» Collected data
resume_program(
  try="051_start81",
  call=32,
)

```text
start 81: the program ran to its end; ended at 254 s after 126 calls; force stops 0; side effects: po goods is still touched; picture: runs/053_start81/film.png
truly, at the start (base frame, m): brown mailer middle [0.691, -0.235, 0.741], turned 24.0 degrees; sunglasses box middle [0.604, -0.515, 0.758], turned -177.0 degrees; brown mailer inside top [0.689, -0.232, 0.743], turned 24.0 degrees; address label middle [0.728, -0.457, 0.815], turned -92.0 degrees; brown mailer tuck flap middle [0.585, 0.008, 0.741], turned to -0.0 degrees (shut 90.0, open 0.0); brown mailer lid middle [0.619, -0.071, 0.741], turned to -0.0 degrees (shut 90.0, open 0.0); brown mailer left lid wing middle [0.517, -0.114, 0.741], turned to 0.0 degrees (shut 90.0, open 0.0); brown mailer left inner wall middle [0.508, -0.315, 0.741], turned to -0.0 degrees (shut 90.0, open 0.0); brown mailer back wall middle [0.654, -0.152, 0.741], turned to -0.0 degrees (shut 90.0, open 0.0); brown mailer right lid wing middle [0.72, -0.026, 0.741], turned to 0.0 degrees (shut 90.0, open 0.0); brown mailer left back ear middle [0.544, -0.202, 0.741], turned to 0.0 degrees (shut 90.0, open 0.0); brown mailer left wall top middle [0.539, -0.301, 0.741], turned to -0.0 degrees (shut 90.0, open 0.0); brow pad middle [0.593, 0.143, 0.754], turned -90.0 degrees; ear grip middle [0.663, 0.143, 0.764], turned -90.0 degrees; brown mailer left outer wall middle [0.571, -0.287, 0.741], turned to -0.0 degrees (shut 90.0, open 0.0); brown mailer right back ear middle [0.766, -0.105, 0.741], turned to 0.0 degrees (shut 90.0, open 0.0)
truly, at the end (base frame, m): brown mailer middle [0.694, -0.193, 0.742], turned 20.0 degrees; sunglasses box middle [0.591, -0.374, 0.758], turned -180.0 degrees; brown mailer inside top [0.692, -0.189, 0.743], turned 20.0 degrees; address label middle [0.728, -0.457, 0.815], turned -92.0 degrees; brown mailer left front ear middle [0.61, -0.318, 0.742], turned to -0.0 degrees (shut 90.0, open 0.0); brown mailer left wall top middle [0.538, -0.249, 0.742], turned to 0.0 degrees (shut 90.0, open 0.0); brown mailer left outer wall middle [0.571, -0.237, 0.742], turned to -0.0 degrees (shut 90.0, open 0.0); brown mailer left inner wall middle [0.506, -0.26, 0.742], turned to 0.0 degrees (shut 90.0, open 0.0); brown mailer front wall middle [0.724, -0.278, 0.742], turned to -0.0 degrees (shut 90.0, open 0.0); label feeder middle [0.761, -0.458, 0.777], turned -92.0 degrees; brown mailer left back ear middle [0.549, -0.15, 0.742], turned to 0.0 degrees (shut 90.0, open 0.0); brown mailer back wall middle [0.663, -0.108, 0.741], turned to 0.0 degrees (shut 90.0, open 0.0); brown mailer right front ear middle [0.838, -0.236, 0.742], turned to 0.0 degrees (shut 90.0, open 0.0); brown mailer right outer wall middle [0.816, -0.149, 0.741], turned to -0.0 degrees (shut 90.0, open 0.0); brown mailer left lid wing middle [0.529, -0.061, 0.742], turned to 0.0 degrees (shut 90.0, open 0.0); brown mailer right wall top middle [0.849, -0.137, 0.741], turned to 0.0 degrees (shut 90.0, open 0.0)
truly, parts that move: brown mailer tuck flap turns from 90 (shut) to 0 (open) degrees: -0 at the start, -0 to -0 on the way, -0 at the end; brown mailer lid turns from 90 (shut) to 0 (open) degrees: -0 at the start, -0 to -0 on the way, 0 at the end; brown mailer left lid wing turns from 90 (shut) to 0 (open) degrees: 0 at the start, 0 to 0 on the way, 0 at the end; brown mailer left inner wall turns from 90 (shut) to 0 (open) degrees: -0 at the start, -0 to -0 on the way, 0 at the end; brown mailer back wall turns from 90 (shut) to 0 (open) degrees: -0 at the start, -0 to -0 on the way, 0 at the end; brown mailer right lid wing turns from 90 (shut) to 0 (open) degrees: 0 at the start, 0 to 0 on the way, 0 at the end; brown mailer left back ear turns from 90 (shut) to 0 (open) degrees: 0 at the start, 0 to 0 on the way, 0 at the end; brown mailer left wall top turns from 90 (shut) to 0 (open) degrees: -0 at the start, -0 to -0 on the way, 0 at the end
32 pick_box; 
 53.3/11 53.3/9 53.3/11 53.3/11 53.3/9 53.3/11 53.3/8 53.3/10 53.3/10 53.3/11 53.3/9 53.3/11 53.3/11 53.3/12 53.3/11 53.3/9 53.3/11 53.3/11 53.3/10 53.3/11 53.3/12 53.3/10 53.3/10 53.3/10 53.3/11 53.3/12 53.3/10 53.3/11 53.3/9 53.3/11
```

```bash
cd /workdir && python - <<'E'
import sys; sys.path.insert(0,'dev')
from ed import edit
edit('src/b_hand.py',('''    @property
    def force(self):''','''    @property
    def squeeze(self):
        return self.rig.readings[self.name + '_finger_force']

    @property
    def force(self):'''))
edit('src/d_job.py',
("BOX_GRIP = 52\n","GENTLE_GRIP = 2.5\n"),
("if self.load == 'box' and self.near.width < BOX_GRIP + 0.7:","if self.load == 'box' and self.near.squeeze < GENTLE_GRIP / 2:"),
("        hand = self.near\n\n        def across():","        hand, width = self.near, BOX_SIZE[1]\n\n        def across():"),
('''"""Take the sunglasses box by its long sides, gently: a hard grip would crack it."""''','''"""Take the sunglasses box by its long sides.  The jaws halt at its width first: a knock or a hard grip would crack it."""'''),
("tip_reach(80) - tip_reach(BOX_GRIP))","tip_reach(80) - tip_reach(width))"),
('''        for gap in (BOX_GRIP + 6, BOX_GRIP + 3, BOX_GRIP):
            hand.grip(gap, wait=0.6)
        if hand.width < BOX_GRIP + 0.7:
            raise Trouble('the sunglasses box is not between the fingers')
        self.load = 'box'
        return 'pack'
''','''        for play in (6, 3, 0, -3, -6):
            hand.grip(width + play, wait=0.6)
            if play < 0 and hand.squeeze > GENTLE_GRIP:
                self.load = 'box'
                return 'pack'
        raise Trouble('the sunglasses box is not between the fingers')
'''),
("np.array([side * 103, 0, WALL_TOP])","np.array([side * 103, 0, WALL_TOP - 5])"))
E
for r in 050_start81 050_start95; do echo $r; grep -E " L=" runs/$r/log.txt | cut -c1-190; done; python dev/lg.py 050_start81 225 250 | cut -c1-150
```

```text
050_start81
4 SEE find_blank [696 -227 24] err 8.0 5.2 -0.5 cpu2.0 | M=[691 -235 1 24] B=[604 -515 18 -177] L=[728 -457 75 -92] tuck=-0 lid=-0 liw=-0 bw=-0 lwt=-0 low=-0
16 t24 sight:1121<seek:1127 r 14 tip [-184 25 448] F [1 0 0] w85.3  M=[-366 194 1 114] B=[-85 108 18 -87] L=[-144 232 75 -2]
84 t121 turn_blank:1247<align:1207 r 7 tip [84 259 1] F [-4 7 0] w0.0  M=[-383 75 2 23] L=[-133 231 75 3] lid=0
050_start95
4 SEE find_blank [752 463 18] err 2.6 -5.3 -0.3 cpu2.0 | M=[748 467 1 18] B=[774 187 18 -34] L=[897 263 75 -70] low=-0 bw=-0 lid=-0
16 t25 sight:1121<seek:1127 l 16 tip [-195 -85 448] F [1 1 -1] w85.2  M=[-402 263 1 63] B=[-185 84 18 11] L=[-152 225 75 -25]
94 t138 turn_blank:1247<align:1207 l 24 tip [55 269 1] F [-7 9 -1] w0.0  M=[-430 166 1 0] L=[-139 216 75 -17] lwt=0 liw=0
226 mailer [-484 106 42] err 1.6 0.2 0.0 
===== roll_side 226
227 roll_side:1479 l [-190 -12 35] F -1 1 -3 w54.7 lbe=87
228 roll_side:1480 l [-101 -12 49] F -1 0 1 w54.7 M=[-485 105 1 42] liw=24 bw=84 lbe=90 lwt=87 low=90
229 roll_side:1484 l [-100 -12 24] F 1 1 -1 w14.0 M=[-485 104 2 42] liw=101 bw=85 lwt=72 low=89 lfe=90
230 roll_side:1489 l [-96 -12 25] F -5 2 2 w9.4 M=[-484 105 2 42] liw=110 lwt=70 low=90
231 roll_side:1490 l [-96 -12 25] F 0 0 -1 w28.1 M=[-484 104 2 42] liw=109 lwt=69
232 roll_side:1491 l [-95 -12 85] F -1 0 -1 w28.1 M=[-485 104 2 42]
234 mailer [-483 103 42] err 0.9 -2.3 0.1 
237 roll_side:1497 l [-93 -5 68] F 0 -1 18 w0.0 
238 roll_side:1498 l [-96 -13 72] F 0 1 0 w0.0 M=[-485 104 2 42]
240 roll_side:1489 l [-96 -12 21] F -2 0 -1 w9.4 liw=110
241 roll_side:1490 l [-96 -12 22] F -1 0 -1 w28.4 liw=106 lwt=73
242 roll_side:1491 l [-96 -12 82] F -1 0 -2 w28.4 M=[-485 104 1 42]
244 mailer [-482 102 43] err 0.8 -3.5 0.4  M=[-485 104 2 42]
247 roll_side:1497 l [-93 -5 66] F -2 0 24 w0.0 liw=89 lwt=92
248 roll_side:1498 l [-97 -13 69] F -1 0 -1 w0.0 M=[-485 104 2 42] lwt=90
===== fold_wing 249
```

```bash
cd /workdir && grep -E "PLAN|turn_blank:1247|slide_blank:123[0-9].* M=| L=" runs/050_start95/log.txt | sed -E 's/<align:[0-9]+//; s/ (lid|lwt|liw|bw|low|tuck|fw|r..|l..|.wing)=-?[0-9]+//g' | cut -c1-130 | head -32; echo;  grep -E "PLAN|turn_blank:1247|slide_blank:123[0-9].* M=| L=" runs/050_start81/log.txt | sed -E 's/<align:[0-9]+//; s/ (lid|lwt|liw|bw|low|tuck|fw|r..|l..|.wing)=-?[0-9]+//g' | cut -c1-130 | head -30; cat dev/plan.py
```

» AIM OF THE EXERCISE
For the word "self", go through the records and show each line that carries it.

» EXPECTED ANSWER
    def force(self):''','''    @property
    def squeeze(self):
        return self.rig.readings[self.name + '_finger_force']
    def force(self):'''))
("if self.load == 'box' and self.near.width < BOX_GRIP + 0.7:","if self.load == 'box' and self.near.squeeze < GENTLE_GRIP / 2:"),
("        hand = self.near\n\n        def across():","        hand, width = self.near, BOX_SIZE[1]\n\n        def across():"),
        self.load = 'box'
                self.load = 'box'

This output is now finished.